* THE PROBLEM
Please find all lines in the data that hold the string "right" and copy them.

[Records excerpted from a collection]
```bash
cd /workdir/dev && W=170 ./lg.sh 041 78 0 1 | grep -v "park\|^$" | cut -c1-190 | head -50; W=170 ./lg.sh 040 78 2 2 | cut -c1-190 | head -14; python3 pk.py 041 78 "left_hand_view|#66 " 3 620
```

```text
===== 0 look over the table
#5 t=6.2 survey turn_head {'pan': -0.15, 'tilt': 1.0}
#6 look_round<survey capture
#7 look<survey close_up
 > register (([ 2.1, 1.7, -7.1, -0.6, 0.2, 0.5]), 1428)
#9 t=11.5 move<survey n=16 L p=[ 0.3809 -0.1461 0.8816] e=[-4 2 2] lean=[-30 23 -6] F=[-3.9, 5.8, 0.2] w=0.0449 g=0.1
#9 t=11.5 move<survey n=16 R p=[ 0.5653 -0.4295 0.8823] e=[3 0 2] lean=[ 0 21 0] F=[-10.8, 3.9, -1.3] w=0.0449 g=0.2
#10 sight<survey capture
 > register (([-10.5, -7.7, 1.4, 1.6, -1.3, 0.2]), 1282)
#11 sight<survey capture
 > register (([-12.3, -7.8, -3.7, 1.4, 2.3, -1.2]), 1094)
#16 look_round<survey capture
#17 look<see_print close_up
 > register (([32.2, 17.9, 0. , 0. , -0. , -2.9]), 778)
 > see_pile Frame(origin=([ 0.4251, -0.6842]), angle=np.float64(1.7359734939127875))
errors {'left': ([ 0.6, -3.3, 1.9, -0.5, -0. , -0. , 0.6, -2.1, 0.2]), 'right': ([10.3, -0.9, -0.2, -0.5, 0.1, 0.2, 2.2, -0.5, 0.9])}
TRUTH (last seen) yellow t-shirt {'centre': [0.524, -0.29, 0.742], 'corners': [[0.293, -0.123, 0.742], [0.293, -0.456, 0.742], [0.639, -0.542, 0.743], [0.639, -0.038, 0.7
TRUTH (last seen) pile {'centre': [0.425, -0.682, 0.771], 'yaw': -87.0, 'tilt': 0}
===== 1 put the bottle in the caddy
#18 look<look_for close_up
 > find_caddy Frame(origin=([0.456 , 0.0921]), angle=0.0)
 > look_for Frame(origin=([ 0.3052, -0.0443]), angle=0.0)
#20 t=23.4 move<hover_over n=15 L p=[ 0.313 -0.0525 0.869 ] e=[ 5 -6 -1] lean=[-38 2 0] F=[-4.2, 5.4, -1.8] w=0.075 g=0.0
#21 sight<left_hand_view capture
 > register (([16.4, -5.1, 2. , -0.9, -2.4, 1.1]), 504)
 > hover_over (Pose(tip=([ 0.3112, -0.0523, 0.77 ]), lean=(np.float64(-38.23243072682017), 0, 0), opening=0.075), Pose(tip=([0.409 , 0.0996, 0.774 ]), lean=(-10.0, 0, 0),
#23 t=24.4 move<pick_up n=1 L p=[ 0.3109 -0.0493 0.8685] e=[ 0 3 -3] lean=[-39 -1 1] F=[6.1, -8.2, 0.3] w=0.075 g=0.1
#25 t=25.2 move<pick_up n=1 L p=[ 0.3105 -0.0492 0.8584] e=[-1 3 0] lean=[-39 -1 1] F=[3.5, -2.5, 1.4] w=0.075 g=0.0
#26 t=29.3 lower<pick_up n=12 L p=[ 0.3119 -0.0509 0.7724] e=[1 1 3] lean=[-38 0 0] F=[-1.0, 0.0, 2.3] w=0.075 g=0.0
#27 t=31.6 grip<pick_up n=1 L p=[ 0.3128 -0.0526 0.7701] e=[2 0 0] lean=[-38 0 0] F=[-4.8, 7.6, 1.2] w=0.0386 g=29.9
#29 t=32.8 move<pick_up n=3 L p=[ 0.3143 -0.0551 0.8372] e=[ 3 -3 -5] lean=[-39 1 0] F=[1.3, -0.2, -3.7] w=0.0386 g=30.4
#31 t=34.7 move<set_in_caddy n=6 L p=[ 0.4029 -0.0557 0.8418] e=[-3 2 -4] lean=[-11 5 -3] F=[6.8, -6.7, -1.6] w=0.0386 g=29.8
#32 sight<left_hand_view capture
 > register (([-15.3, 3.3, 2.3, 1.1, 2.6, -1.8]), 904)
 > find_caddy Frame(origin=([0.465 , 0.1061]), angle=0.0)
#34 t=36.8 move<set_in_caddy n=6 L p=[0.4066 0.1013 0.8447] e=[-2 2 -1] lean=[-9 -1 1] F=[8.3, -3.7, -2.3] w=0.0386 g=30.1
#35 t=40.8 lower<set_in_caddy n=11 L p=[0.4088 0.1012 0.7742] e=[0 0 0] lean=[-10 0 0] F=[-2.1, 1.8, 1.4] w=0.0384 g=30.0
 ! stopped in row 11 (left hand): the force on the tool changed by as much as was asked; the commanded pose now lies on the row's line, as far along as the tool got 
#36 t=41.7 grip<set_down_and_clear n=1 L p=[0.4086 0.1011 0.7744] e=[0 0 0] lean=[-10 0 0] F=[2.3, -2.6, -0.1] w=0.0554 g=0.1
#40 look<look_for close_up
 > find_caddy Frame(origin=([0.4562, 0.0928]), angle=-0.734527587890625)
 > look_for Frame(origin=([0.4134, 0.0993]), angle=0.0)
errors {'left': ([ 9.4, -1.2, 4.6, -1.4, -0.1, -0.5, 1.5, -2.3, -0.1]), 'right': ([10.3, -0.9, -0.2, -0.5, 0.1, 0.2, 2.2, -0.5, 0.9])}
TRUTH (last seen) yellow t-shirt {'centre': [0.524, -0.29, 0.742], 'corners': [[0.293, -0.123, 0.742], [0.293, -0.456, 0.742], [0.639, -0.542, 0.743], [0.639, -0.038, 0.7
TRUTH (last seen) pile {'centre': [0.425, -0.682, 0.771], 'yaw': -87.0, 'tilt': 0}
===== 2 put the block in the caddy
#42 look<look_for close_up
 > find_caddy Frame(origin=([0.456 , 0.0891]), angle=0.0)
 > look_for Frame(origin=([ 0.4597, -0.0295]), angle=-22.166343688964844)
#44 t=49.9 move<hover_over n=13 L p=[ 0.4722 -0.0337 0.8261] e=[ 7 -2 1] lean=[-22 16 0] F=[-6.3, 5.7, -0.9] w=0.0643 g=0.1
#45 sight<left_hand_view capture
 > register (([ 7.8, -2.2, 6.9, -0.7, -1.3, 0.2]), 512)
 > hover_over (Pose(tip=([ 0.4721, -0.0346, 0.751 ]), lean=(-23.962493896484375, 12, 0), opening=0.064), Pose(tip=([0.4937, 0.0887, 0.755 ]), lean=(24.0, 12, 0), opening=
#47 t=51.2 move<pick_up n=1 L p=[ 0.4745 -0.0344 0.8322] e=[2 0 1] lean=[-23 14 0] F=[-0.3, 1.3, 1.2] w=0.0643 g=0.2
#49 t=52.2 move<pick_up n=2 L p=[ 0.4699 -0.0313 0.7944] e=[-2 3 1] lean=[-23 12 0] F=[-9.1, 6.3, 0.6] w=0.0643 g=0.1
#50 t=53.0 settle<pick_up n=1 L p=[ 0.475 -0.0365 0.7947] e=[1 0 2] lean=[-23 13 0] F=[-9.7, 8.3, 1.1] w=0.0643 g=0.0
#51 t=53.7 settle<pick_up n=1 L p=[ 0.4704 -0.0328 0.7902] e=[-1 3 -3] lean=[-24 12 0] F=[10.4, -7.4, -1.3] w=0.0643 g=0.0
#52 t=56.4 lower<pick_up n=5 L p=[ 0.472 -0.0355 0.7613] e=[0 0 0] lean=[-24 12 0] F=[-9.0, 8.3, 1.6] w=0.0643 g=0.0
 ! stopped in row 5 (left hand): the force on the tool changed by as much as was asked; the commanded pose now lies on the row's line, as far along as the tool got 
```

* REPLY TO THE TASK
errors {'left': ([ 0.6, -3.3, 1.9, -0.5, -0. , -0. , 0.6, -2.1, 0.2]), 'right': ([10.3, -0.9, -0.2, -0.5, 0.1, 0.2, 2.2, -0.5, 0.9])}
errors {'left': ([ 9.4, -1.2, 4.6, -1.4, -0.1, -0.5, 1.5, -2.3, -0.1]), 'right': ([10.3, -0.9, -0.2, -0.5, 0.1, 0.2, 2.2, -0.5, 0.9])}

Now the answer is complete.